Como podemos perceber, os juristas valorizam muito o emprego dos termos
ligados às normas, pois nos dois fragmentos retirados da sentença 02 tivemos o uso
desse modalizador no sentido de conduta ou norma. Como eles não querem deixar
marcas de dúvidas ou se utilizar de “achismos” eles preferem fazer uso de expressões
que leve o auditório a confiar naqueles relatos, tal qual como se processa nos dois
exemplos retirados da sentença em tela. Já o exemplo em que o verbo dever que se
enquadra na categoria do epistêmico não é tirado de nenhuma sentença jurídica e sim
em Koch (2000) ao explicar as diferentes modalidades em que um verbo pode se inserir.
Outro modalizador interessante é o verbo poder que também pode se enquadrar
em diferentes modalidades. Vejamos as possibilidades nos exemplos abaixo:
Ex.1: Os candidatos podem apresentar-se em traje esportivo (= é facultativo).
Ex.2: Os preços podem cair nos próximos meses (= é possível).
O exemplo 3 e 4 que colocaremos a seguir foram retirados da sentença 03 (mora
do segurado).
Ex.3:
Fragmento 1: “Não se podem afastar as considerações ali lançadas...”
Ex.4:
Fragmento 2: “Conforme se pode constatar pelos documentos de fls. 51 dos
autos.”
Nos dois primeiros exemplos temos a utilização do verbo poder em dois tipos de
modalidades diferentes, o primeiro com sentido facultativo e também fazendo parte da
categoria do deôntico, por tratar de uma conduta ou norma que diz ser facultativo
“apresentar-se em traje esportivo”; e o segundo com sentido de possibilidade
circunstancial, ou seja, que é provável que caia, porém não se sabe ao certo se irá
acontecer. E por se tratar de manifestação de crença em relação ao conteúdo veiculado
esse verbo se enquadra na categoria do epistêmico.
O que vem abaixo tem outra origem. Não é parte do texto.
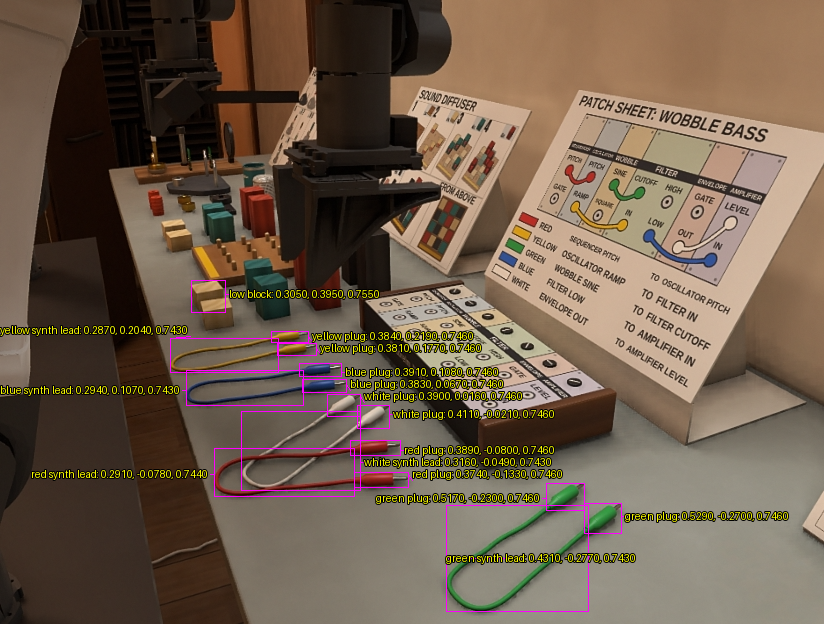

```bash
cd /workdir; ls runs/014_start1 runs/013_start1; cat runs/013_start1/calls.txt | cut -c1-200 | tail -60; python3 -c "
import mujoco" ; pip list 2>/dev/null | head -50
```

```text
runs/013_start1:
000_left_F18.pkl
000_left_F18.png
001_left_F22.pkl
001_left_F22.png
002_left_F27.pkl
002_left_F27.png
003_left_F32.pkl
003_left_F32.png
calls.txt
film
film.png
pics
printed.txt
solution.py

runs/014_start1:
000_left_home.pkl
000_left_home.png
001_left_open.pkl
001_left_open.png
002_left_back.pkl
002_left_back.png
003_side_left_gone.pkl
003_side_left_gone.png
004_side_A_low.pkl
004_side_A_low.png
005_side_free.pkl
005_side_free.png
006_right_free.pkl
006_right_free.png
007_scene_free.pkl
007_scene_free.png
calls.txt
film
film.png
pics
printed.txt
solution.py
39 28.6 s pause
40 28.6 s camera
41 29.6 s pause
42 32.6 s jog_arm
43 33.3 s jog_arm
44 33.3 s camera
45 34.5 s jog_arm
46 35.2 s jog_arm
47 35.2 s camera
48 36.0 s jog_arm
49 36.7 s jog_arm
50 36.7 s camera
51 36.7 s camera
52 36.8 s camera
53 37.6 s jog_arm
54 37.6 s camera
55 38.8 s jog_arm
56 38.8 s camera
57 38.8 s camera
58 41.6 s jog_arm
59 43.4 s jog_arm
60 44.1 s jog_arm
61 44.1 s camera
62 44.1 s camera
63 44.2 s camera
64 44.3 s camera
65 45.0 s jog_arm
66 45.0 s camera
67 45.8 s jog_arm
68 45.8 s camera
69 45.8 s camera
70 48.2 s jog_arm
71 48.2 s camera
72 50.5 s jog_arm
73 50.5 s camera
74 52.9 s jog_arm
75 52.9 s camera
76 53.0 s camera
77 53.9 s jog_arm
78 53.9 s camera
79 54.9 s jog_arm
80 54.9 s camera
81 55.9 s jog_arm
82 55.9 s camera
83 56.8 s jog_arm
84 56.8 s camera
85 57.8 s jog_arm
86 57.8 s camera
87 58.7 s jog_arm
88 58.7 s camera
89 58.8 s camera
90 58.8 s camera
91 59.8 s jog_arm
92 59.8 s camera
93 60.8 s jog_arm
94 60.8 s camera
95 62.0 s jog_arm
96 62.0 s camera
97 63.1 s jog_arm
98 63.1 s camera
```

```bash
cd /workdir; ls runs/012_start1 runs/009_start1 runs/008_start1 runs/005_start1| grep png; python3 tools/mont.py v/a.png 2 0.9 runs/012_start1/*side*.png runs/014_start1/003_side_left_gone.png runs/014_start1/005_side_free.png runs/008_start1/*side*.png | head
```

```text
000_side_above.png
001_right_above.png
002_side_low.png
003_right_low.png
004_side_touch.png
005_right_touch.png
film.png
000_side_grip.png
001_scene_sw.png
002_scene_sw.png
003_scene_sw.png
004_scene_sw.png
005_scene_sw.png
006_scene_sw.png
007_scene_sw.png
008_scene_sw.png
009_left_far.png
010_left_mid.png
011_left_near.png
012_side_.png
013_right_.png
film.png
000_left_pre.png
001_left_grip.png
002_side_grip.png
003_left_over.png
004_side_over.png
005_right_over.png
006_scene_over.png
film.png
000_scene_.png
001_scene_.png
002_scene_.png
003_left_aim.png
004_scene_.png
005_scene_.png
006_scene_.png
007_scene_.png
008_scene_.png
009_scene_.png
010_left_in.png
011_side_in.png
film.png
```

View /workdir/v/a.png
Nos dois exemplos retirados da sentença 03 temos o primeiro verbo denotando
orientação por conduta ou norma, pois informa que não se pode fazer algo, ou seja, que
é proibido; e o segundo com um sentido que pode confundir bastante, pois é bem
parecido com o exemplo 2 (Os preços podem cair nos próximos meses). Porém, se nos
esforçarmos em analisar o que cada frase consegue passar chegaremos à conclusão de
que há uma diferença bem sutil entre essas duas modalidades de emprego do verbo
poder. Vejamos na explicação abaixo:
Quando se diz “Conforme se pode constatar pelos documentos de fls. 51 dos
autos” há a intenção comunicativa de dizer que se os autos foram consultados no local
especificado é certo que será constatado como o falante garante. Porém quando na frase
“Os preços podem cair nos próximos meses” o falante emprega o verbo poder, ele
transmite uma idéia de incerteza, pois não é certo que os preços venham a cair, é só a
opinião do locutor.
CONSIDERAÇÕES FINAIS
Concluímos, com isso, que o uso dos modalizadores no discurso jurídico
contribui de maneira significativa para levar o auditório ao convencimento e para evitar
que o falante possa perder a confiança e aceitabilidade do auditório no que diz respeito
aos fatos relatados na decisão sentencial, pois qualquer sinal de dúvida razoável,
mínima que seja, implica possibilidade de que os fatos narrados nessa decisão venham a
ser refutados devido a alguma inconsistência argumentativa ou até mesmo contradição
nos argumentos propostos pelo jurista.
REFERÊNCIAS
HENRIQUES, Antônio. Argumentação e discurso jurídico. São Paulo: Atlas, 2008.
KOCH, I. G. V. A inter-ação pela linguagem. São Paulo: Contexto, 2000.
KOCH, I. G. V. Argumentação e linguagem. São Paulo: Cortez, 1999.